The team works to give clients the highest quality and most effective evaluation and treatment in order to improve their social, educational and vocational participation. The Center serves individuals of all ages with problems such as articulation, stuttering, selective mutism, voice, language and literacy/reading, Parkinson’s, hearing, etc., logging 6,000 patient visits and approximately 225 patient outreach hours per year. The Center also houses one of only two Cochlear Implant/Auditory-Verbal Programs in the state (the only one in the Midlands), which has given the gift of sound to over 600 hearing-impaired individuals. 

Through excellence in teaching, service, and research, the Center aims to meet the needs of this diverse community with regard to the nature, prevention, diagnosis and treatment of communication disorders and disabilities.

About The Montgomerys

When Al Montgomery was in middle school and high school, his childhood speech disorder, stuttering, had become so severe sometimes it took him 30 seconds or more to say a word. That all changed when he attended an eight-week summer stuttering program at Miami University in Ohio after he graduated from high school. With the therapy, Al’s speech became quite fluent, and he later earned a bachelor’s degree in math with a minor in speech pathology from Miami.

Al went on to earn a master’s degree at Western Michigan University—studying with one of the profession’s “founding fathers,” Charles Van Riper, who was the mentor of Al’s undergraduate advisor and therapist. Van Riper was renowned for his methods in managing stuttering, including his own. Al then earned a Ph.D. in audiology and speech science from Purdue University, where he remained to teach classes and where he met Marcia, who was earning a master’s degree in speech pathology.

Marcia, who grew up in Chicago, gained her first introduction to the profession when she was an English major at Northern Illinois University. One of her instructors was a stutterer and taught a public speaking class in which she was enrolled. He encouraged her to pursue a career in speech-language pathology, and she subsequently changed her major.

During summer programs at Northern, Marcia found her passion working with high school students with hearing impairments. Then, for eight years, she worked with teens with speech and language disabilities outside of Chicago before returning to school to earn her master’s degree at Purdue. There, she took sign language courses and re-immersed herself in the world of high school students who were deaf.

After graduating, Marcia and Al married and took a one-year trip to Melbourne, Australia where they collaborated with the Lincoln Institute, which trained speech therapists. Then they returned to the U.S. to work in the Washington, D.C. area. Over the next decade, Al conducted research on speech-reading (i.e., lip reading) and fluency at the Walter Reed Army Medical Center, and Marcia taught students who were deaf and hard of hearing at the high school at Gallaudet University.

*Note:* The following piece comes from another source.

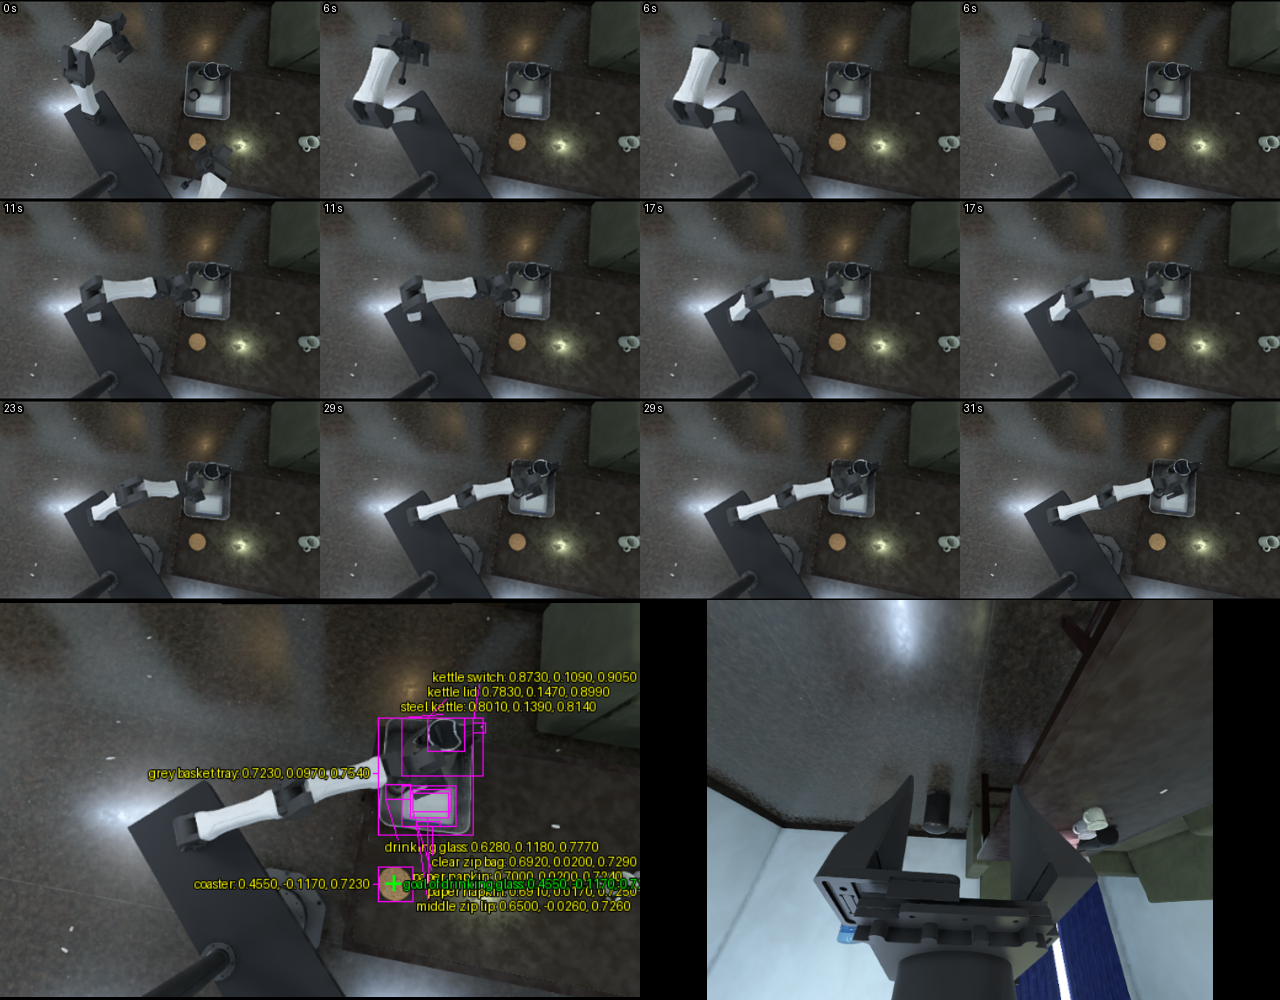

In 1988, they moved to South Carolina to be closer to family, and they immediately contacted USC’s Arnold School of Public Health about joining the COMD department. Until 2011, Marcia supervised graduate students, taught a popular sign language course and worked in the USC Speech and Hearing Research Center supervising students who were working with hearing-impaired clients.

Early on, Al brought in two training grants from the United States Department of Education, which started the master’s specialty track for habilitation of deaf/hearing-impaired children. He is also the coordinator for the department’s doctoral program and has served as the primary mentor for 11 doctoral students and one postdoctoral fellow. In 1989 he received the Fellowship of the Association Award from the American Speech-Language-Hearing Association, and in 2018, he is being inducted into the Outstanding Alumni Academy of Western Michigan University’s College of Health and Human Sciences.